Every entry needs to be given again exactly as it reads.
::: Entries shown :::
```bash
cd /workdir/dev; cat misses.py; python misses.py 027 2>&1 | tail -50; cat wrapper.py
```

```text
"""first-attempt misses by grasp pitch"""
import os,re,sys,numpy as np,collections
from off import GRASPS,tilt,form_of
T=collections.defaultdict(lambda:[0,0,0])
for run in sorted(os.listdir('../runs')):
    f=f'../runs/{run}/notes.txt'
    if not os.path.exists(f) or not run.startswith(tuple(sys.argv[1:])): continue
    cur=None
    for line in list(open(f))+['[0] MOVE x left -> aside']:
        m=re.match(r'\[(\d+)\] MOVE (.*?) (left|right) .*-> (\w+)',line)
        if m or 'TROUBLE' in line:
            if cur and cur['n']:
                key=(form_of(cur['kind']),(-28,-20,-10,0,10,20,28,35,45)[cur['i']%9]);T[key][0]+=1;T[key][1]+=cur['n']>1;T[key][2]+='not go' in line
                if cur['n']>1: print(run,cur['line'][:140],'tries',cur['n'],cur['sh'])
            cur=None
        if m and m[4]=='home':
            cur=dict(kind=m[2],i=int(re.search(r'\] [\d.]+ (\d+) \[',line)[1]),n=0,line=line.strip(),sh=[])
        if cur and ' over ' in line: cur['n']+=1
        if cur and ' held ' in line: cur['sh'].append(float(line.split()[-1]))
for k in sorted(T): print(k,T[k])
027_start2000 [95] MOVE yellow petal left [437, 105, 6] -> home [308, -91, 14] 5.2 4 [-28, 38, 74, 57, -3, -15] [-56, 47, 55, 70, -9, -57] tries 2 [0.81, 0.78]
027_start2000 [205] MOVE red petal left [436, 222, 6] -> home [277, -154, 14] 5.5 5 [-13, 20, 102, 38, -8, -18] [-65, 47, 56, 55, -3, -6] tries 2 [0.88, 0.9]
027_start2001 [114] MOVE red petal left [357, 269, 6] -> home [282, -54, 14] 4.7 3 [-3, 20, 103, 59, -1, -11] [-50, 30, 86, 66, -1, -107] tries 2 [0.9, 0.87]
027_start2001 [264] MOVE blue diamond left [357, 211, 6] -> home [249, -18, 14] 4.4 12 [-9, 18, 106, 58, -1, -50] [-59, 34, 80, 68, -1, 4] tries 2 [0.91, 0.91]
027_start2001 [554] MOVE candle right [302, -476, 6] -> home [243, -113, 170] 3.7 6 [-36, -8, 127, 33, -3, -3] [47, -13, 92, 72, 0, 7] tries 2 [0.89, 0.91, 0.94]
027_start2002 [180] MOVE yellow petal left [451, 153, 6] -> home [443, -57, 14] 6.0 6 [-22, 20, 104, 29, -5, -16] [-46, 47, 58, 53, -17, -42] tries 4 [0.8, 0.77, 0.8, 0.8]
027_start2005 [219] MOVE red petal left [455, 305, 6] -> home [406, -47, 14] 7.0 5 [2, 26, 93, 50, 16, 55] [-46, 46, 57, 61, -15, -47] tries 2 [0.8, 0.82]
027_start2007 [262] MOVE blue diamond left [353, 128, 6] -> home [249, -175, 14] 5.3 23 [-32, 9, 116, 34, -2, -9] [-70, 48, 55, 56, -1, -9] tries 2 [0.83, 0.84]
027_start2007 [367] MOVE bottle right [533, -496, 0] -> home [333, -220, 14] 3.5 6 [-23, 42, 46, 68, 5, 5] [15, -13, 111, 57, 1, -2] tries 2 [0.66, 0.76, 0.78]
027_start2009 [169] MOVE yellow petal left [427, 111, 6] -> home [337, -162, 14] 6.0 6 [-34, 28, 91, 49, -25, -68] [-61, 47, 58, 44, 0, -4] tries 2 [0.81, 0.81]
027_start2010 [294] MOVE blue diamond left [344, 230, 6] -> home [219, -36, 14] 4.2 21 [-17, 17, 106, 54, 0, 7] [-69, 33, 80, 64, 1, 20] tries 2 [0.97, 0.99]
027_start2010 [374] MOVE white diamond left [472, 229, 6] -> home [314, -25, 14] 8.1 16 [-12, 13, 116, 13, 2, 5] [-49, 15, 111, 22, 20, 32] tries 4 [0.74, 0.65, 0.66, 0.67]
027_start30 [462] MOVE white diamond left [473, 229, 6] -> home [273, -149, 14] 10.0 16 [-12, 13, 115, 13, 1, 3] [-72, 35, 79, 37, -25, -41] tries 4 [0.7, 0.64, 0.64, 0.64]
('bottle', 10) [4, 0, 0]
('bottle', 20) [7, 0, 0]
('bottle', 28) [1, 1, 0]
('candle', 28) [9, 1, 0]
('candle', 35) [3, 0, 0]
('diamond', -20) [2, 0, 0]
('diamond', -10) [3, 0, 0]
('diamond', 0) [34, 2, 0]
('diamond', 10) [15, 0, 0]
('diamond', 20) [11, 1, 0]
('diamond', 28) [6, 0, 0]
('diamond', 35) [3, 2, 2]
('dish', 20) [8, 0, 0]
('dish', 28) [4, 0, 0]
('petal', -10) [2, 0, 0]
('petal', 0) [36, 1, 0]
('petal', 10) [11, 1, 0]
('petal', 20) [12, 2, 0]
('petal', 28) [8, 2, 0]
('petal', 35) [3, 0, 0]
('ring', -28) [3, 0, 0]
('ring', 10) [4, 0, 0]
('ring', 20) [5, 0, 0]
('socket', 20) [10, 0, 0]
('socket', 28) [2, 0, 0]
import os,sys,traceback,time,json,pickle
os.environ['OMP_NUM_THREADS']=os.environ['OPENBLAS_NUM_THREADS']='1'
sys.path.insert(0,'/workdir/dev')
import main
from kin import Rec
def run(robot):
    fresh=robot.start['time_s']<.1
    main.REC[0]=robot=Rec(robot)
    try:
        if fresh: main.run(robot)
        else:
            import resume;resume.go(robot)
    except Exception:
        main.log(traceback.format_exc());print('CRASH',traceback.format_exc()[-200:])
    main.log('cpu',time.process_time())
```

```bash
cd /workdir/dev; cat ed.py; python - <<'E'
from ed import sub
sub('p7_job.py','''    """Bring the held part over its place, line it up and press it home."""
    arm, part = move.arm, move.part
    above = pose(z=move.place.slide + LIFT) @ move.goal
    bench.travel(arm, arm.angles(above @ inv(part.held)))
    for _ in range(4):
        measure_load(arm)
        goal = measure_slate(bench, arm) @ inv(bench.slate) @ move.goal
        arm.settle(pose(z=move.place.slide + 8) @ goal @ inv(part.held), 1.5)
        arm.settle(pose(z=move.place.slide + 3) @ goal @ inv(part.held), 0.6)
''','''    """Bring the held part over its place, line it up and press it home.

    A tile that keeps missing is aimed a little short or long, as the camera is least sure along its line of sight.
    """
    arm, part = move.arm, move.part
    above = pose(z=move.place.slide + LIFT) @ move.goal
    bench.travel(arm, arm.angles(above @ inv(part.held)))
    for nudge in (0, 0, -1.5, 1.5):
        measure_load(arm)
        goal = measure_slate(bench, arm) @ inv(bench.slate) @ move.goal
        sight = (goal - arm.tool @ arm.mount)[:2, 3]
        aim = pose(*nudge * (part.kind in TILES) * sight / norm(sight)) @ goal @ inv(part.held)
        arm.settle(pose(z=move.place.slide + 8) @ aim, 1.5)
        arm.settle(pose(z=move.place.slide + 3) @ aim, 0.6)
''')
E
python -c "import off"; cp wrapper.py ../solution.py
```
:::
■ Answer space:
```bash
cd /workdir/dev; cat misses.py; python misses.py 027 2>&1 | tail -50; cat wrapper.py
```

```text
"""first-attempt misses by grasp pitch"""
import os,re,sys,numpy as np,collections
from off import GRASPS,tilt,form_of
T=collections.defaultdict(lambda:[0,0,0])
for run in sorted(os.listdir('../runs')):
    f=f'../runs/{run}/notes.txt'
    if not os.path.exists(f) or not run.startswith(tuple(sys.argv[1:])): continue
    cur=None
    for line in list(open(f))+['[0] MOVE x left -> aside']:
        m=re.match(r'\[(\d+)\] MOVE (.*?) (left|right) .*-> (\w+)',line)
        if m or 'TROUBLE' in line:
            if cur and cur['n']:
                key=(form_of(cur['kind']),(-28,-20,-10,0,10,20,28,35,45)[cur['i']%9]);T[key][0]+=1;T[key][1]+=cur['n']>1;T[key][2]+='not go' in line
                if cur['n']>1: print(run,cur['line'][:140],'tries',cur['n'],cur['sh'])
            cur=None
        if m and m[4]=='home':
            cur=dict(kind=m[2],i=int(re.search(r'\] [\d.]+ (\d+) \[',line)[1]),n=0,line=line.strip(),sh=[])
        if cur and ' over ' in line: cur['n']+=1
        if cur and ' held ' in line: cur['sh'].append(float(line.split()[-1]))
for k in sorted(T): print(k,T[k])
027_start2000 [95] MOVE yellow petal left [437, 105, 6] -> home [308, -91, 14] 5.2 4 [-28, 38, 74, 57, -3, -15] [-56, 47, 55, 70, -9, -57] tries 2 [0.81, 0.78]
027_start2000 [205] MOVE red petal left [436, 222, 6] -> home [277, -154, 14] 5.5 5 [-13, 20, 102, 38, -8, -18] [-65, 47, 56, 55, -3, -6] tries 2 [0.88, 0.9]
027_start2001 [114] MOVE red petal left [357, 269, 6] -> home [282, -54, 14] 4.7 3 [-3, 20, 103, 59, -1, -11] [-50, 30, 86, 66, -1, -107] tries 2 [0.9, 0.87]
027_start2001 [264] MOVE blue diamond left [357, 211, 6] -> home [249, -18, 14] 4.4 12 [-9, 18, 106, 58, -1, -50] [-59, 34, 80, 68, -1, 4] tries 2 [0.91, 0.91]
027_start2001 [554] MOVE candle right [302, -476, 6] -> home [243, -113, 170] 3.7 6 [-36, -8, 127, 33, -3, -3] [47, -13, 92, 72, 0, 7] tries 2 [0.89, 0.91, 0.94]
027_start2002 [180] MOVE yellow petal left [451, 153, 6] -> home [443, -57, 14] 6.0 6 [-22, 20, 104, 29, -5, -16] [-46, 47, 58, 53, -17, -42] tries 4 [0.8, 0.77, 0.8, 0.8]
027_start2005 [219] MOVE red petal left [455, 305, 6] -> home [406, -47, 14] 7.0 5 [2, 26, 93, 50, 16, 55] [-46, 46, 57, 61, -15, -47] tries 2 [0.8, 0.82]
027_start2007 [262] MOVE blue diamond left [353, 128, 6] -> home [249, -175, 14] 5.3 23 [-32, 9, 116, 34, -2, -9] [-70, 48, 55, 56, -1, -9] tries 2 [0.83, 0.84]
027_start2007 [367] MOVE bottle right [533, -496, 0] -> home [333, -220, 14] 3.5 6 [-23, 42, 46, 68, 5, 5] [15, -13, 111, 57, 1, -2] tries 2 [0.66, 0.76, 0.78]
027_start2009 [169] MOVE yellow petal left [427, 111, 6] -> home [337, -162, 14] 6.0 6 [-34, 28, 91, 49, -25, -68] [-61, 47, 58, 44, 0, -4] tries 2 [0.81, 0.81]
027_start2010 [294] MOVE blue diamond left [344, 230, 6] -> home [219, -36, 14] 4.2 21 [-17, 17, 106, 54, 0, 7] [-69, 33, 80, 64, 1, 20] tries 2 [0.97, 0.99]
027_start2010 [374] MOVE white diamond left [472, 229, 6] -> home [314, -25, 14] 8.1 16 [-12, 13, 116, 13, 2, 5] [-49, 15, 111, 22, 20, 32] tries 4 [0.74, 0.65, 0.66, 0.67]
027_start30 [462] MOVE white diamond left [473, 229, 6] -> home [273, -149, 14] 10.0 16 [-12, 13, 115, 13, 1, 3] [-72, 35, 79, 37, -25, -41] tries 4 [0.7, 0.64, 0.64, 0.64]
('bottle', 10) [4, 0, 0]
('bottle', 20) [7, 0, 0]
('bottle', 28) [1, 1, 0]
('candle', 28) [9, 1, 0]
('candle', 35) [3, 0, 0]
('diamond', -20) [2, 0, 0]
('diamond', -10) [3, 0, 0]
('diamond', 0) [34, 2, 0]
('diamond', 10) [15, 0, 0]
('diamond', 20) [11, 1, 0]
('diamond', 28) [6, 0, 0]
('diamond', 35) [3, 2, 2]
('dish', 20) [8, 0, 0]
('dish', 28) [4, 0, 0]
('petal', -10) [2, 0, 0]
('petal', 0) [36, 1, 0]
('petal', 10) [11, 1, 0]
('petal', 20) [12, 2, 0]
('petal', 28) [8, 2, 0]
('petal', 35) [3, 0, 0]
('ring', -28) [3, 0, 0]
('ring', 10) [4, 0, 0]
('ring', 20) [5, 0, 0]
('socket', 20) [10, 0, 0]
('socket', 28) [2, 0, 0]
import os,sys,traceback,time,json,pickle
os.environ['OMP_NUM_THREADS']=os.environ['OPENBLAS_NUM_THREADS']='1'
sys.path.insert(0,'/workdir/dev')
import main
from kin import Rec
def run(robot):
    fresh=robot.start['time_s']<.1
    main.REC[0]=robot=Rec(robot)
    try:
        if fresh: main.run(robot)
        else:
            import resume;resume.go(robot)
    except Exception:
        main.log(traceback.format_exc());print('CRASH',traceback.format_exc()[-200:])
    main.log('cpu',time.process_time())
```

```bash
cd /workdir/dev; cat ed.py; python - <<'E'
from ed import sub
sub('p7_job.py','''    """Bring the held part over its place, line it up and press it home."""
    arm, part = move.arm, move.part
    above = pose(z=move.place.slide + LIFT) @ move.goal
    bench.travel(arm, arm.angles(above @ inv(part.held)))
    for _ in range(4):
        measure_load(arm)
        goal = measure_slate(bench, arm) @ inv(bench.slate) @ move.goal
        arm.settle(pose(z=move.place.slide + 8) @ goal @ inv(part.held), 1.5)
        arm.settle(pose(z=move.place.slide + 3) @ goal @ inv(part.held), 0.6)
''','''    """Bring the held part over its place, line it up and press it home.

    A tile that keeps missing is aimed a little short or long, as the camera is least sure along its line of sight.
    """
    arm, part = move.arm, move.part
    above = pose(z=move.place.slide + LIFT) @ move.goal
    bench.travel(arm, arm.angles(above @ inv(part.held)))
    for nudge in (0, 0, -1.5, 1.5):
        measure_load(arm)
        goal = measure_slate(bench, arm) @ inv(bench.slate) @ move.goal
        sight = (goal - arm.tool @ arm.mount)[:2, 3]
        aim = pose(*nudge * (part.kind in TILES) * sight / norm(sight)) @ goal @ inv(part.held)
        arm.settle(pose(z=move.place.slide + 8) @ aim, 1.5)
        arm.settle(pose(z=move.place.slide + 3) @ aim, 0.6)
''')
E
python -c "import off"; cp wrapper.py ../solution.py
```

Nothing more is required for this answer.